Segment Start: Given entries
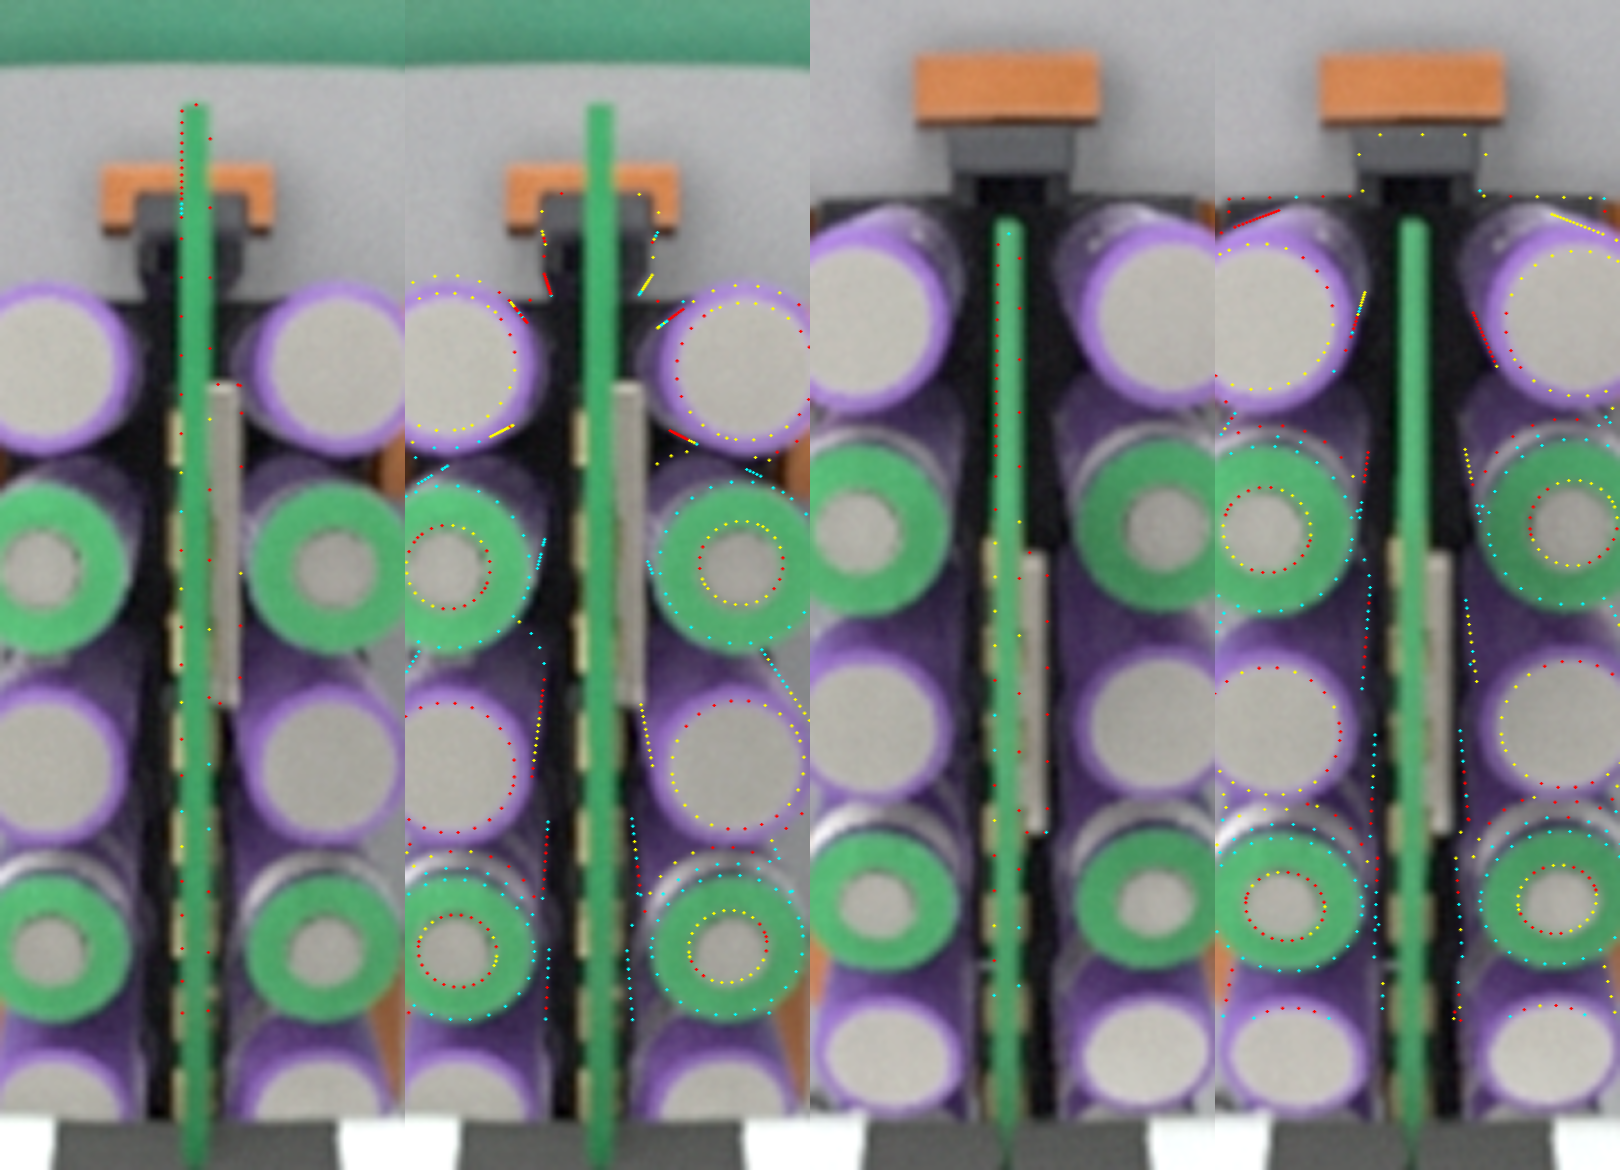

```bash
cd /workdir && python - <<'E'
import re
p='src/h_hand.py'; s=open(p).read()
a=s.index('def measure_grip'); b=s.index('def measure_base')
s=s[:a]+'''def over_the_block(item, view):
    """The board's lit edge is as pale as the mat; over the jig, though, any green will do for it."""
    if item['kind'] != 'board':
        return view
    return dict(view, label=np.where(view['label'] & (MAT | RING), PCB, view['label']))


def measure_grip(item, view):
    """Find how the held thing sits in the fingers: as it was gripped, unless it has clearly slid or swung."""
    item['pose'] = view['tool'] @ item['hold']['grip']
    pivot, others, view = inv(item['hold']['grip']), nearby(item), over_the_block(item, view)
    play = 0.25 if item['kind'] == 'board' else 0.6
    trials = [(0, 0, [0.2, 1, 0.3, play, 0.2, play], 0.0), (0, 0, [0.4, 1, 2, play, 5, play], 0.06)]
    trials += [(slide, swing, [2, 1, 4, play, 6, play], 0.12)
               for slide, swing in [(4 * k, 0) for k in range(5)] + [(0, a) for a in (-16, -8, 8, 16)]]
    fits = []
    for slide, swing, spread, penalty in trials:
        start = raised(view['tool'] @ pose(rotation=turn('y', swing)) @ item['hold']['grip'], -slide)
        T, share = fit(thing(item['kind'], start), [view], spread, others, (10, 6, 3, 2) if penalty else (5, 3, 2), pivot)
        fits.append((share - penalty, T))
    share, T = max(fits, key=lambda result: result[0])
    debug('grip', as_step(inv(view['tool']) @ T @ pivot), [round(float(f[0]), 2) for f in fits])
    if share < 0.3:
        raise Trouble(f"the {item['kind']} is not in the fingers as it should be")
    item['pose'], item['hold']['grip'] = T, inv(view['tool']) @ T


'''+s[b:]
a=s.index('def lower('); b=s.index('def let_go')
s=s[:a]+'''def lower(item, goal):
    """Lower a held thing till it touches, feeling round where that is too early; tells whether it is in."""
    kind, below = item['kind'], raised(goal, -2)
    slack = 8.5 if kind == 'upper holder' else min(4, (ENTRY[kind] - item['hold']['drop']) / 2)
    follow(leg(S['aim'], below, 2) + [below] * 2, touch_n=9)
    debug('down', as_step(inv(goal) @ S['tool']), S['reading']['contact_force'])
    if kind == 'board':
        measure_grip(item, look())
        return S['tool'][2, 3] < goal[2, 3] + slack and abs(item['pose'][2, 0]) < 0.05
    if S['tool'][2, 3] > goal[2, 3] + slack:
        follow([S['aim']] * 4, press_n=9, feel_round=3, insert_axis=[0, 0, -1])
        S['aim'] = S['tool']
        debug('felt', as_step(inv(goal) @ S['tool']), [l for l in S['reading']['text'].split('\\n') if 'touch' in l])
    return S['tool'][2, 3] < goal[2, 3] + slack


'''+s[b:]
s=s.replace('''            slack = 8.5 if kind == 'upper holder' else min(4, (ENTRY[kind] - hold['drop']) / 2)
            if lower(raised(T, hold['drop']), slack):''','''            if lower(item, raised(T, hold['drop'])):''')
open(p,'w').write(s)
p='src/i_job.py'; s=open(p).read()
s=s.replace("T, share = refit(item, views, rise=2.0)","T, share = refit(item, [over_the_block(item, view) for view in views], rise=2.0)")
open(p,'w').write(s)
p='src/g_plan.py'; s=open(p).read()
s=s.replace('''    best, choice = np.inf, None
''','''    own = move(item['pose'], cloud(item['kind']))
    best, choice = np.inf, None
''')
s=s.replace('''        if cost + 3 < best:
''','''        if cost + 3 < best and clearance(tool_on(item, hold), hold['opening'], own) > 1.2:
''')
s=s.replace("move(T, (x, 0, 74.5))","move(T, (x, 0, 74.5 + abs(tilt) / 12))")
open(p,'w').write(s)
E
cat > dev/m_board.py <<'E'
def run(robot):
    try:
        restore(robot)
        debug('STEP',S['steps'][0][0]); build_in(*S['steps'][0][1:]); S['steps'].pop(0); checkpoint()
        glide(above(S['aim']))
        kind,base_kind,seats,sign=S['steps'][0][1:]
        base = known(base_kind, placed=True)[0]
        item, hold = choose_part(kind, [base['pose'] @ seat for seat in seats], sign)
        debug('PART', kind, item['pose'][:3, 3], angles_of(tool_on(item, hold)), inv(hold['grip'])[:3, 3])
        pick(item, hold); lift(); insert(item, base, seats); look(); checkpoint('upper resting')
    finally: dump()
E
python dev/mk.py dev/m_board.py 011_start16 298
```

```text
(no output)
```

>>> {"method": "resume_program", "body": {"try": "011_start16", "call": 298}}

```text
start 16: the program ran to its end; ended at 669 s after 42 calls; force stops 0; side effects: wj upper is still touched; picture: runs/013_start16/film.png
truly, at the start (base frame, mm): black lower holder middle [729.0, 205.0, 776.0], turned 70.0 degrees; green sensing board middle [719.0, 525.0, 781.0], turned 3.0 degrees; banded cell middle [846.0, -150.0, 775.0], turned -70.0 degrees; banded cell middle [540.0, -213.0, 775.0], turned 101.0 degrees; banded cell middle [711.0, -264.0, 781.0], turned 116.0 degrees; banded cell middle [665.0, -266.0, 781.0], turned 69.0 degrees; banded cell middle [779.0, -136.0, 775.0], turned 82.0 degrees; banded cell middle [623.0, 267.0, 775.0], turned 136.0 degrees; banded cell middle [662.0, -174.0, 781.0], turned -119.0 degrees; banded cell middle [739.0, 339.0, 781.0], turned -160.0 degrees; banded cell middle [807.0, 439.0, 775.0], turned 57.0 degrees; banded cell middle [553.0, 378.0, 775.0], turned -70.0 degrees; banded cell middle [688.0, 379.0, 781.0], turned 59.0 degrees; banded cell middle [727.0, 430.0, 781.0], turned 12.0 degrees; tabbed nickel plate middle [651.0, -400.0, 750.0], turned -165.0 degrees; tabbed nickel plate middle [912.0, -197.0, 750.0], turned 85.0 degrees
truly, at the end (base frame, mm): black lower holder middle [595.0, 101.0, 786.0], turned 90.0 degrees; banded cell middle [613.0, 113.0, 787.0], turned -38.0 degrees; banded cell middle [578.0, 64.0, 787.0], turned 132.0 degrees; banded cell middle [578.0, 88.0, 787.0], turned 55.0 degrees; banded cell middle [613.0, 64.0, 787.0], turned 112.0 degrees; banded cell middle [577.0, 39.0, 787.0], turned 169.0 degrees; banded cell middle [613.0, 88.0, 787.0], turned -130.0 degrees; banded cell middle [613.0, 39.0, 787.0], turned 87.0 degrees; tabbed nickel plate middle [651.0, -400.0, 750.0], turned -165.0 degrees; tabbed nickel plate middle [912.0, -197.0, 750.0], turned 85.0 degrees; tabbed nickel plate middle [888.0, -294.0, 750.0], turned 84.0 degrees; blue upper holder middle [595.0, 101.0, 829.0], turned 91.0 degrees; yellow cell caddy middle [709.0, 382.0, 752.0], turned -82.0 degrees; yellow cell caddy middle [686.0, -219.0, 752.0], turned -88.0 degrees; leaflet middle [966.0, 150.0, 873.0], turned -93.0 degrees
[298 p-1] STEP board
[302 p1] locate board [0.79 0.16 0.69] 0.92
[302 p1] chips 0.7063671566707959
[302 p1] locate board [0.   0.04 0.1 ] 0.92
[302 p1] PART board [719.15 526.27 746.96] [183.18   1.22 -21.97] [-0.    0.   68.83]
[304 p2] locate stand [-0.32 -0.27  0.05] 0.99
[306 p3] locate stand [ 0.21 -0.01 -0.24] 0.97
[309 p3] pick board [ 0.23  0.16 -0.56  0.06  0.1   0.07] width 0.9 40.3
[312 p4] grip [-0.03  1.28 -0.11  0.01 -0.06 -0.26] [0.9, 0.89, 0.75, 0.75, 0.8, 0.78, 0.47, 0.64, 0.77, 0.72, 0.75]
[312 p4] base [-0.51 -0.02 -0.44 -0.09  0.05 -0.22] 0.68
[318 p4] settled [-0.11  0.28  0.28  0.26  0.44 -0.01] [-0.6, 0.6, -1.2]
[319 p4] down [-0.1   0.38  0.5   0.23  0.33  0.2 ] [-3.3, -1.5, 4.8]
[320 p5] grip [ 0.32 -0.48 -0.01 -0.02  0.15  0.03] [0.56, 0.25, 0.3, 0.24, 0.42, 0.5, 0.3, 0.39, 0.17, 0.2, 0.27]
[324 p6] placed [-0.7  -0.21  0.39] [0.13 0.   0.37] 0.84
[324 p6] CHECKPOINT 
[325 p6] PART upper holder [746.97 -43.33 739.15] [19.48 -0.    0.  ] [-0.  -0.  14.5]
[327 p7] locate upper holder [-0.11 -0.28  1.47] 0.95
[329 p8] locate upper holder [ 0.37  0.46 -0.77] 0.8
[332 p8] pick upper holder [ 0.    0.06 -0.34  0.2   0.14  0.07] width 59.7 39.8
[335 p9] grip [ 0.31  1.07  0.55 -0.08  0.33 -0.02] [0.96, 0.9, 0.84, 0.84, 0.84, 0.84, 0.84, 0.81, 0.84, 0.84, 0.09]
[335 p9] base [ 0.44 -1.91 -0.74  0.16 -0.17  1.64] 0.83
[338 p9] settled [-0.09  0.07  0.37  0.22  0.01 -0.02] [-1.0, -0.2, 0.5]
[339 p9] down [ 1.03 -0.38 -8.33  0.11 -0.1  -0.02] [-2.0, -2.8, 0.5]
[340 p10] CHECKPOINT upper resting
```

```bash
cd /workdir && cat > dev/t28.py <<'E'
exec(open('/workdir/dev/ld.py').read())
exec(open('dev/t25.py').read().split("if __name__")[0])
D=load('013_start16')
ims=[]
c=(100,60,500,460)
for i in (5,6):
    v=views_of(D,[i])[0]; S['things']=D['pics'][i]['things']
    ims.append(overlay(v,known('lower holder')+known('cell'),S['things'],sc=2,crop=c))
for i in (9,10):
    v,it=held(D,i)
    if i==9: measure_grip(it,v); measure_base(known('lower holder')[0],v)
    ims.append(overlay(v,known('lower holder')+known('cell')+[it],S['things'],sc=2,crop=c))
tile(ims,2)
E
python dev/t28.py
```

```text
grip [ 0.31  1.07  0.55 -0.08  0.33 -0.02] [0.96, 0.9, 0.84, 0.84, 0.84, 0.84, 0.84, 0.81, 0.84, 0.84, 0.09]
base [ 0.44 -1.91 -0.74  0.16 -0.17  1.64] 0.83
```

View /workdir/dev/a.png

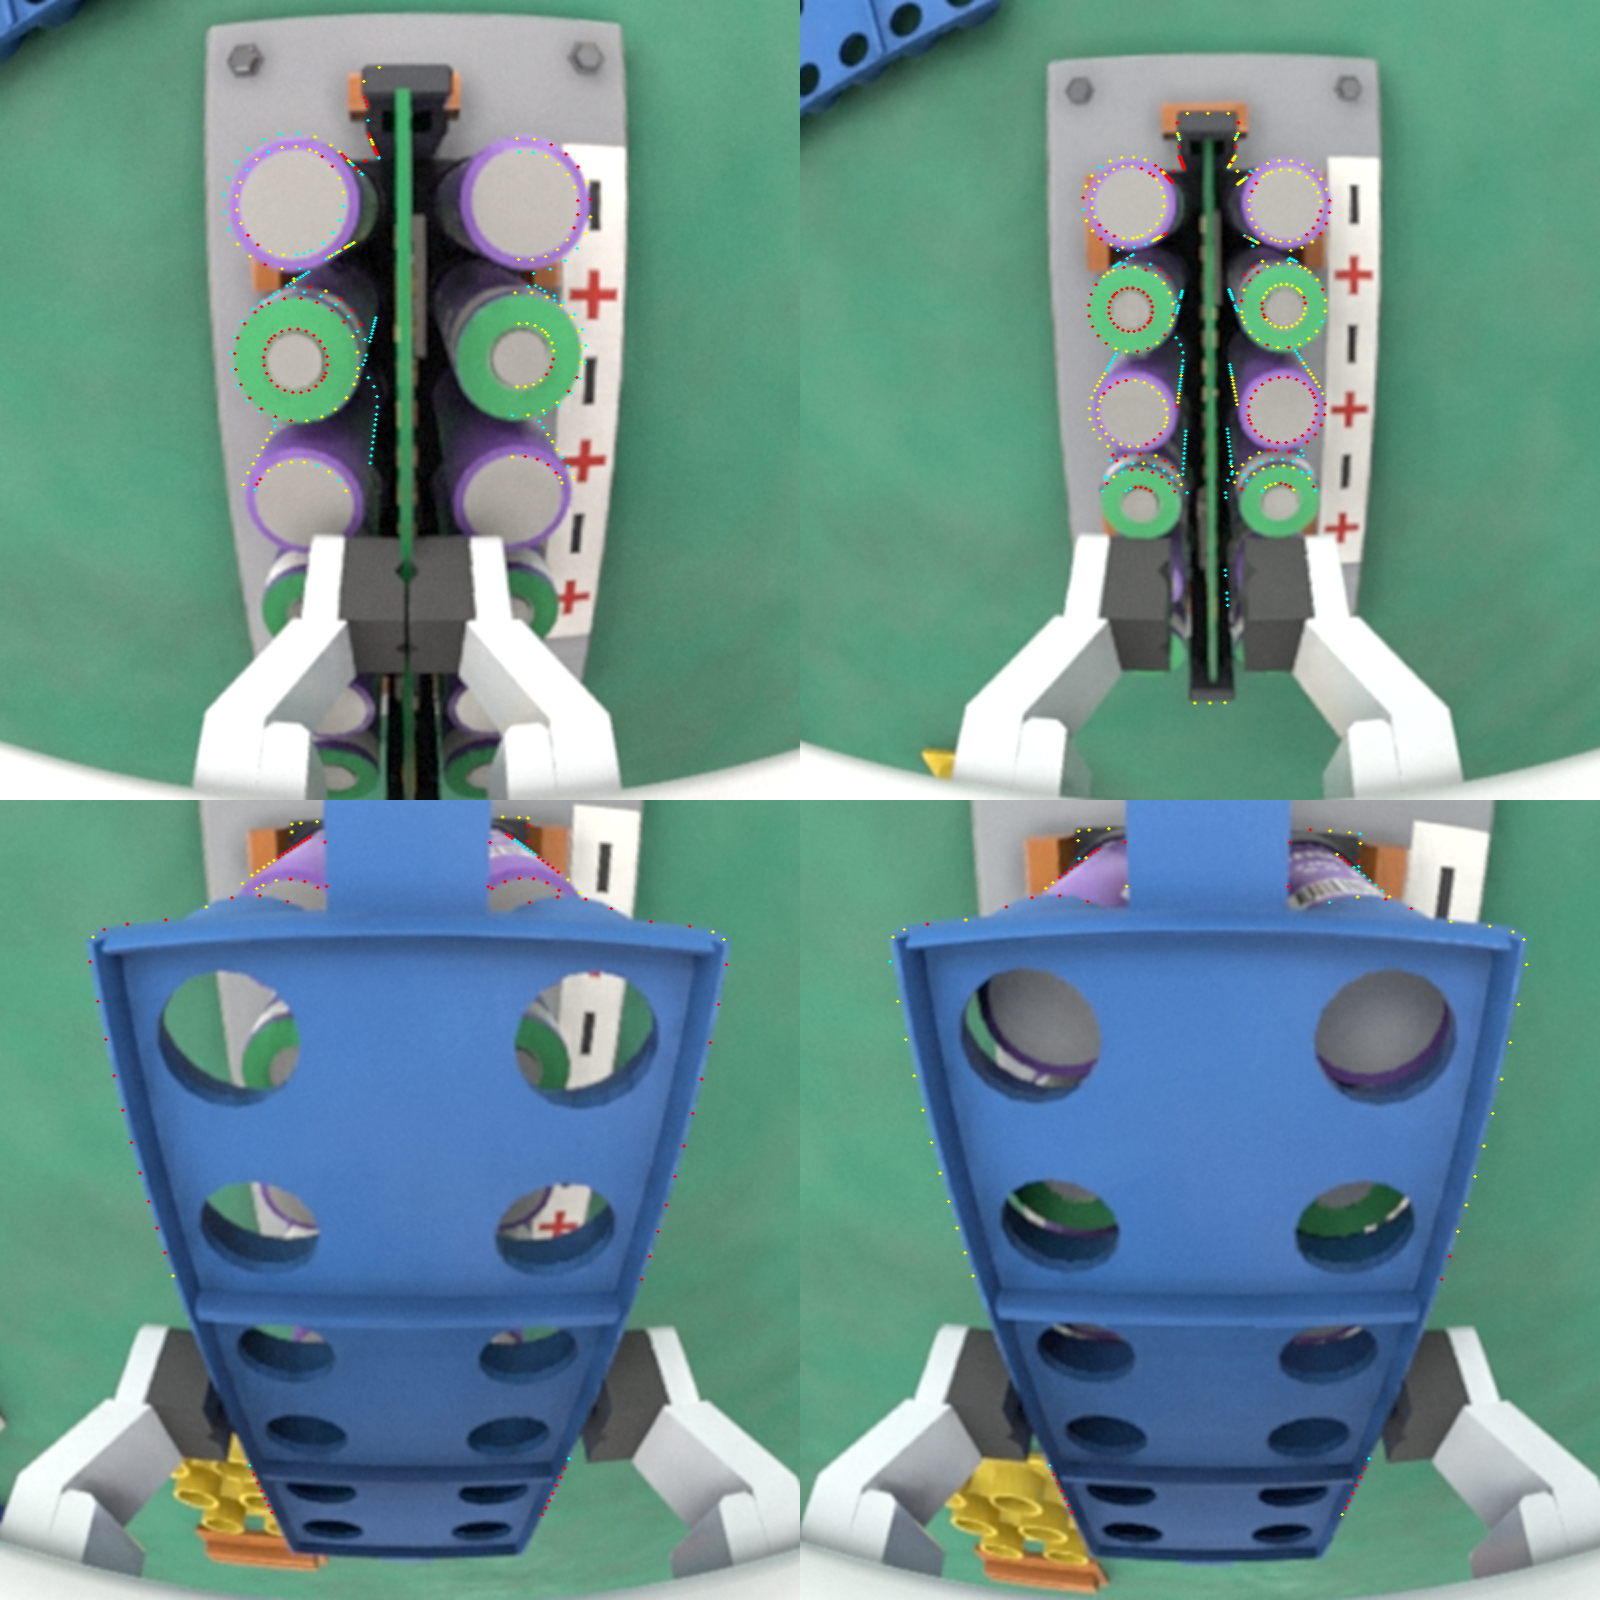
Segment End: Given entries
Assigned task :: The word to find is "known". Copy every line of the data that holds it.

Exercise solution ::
        base = known(base_kind, placed=True)[0]
    ims.append(overlay(v,known('lower holder')+known('cell'),S['things'],sc=2,crop=c))
    if i==9: measure_grip(it,v); measure_base(known('lower holder')[0],v)
    ims.append(overlay(v,known('lower holder')+known('cell')+[it],S['things'],sc=2,crop=c))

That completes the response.